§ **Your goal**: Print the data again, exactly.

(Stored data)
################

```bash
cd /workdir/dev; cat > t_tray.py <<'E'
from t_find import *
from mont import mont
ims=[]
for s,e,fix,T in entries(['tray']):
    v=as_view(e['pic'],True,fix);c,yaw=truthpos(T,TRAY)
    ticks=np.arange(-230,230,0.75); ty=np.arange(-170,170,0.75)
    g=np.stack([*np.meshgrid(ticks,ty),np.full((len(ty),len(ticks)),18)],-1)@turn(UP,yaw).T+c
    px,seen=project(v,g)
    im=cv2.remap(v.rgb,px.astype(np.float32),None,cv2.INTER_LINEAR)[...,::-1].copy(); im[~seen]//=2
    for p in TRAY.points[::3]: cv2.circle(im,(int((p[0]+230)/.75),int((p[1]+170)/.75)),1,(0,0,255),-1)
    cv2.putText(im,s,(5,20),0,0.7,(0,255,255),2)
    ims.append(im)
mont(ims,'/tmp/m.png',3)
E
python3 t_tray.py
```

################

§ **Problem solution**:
```bash
cd /workdir/dev; cat > t_tray.py <<'E'
from t_find import *
from mont import mont
ims=[]
for s,e,fix,T in entries(['tray']):
    v=as_view(e['pic'],True,fix);c,yaw=truthpos(T,TRAY)
    ticks=np.arange(-230,230,0.75); ty=np.arange(-170,170,0.75)
    g=np.stack([*np.meshgrid(ticks,ty),np.full((len(ty),len(ticks)),18)],-1)@turn(UP,yaw).T+c
    px,seen=project(v,g)
    im=cv2.remap(v.rgb,px.astype(np.float32),None,cv2.INTER_LINEAR)[...,::-1].copy(); im[~seen]//=2
    for p in TRAY.points[::3]: cv2.circle(im,(int((p[0]+230)/.75),int((p[1]+170)/.75)),1,(0,0,255),-1)
    cv2.putText(im,s,(5,20),0,0.7,(0,255,255),2)
    ims.append(im)
mont(ims,'/tmp/m.png',3)
E
python3 t_tray.py
```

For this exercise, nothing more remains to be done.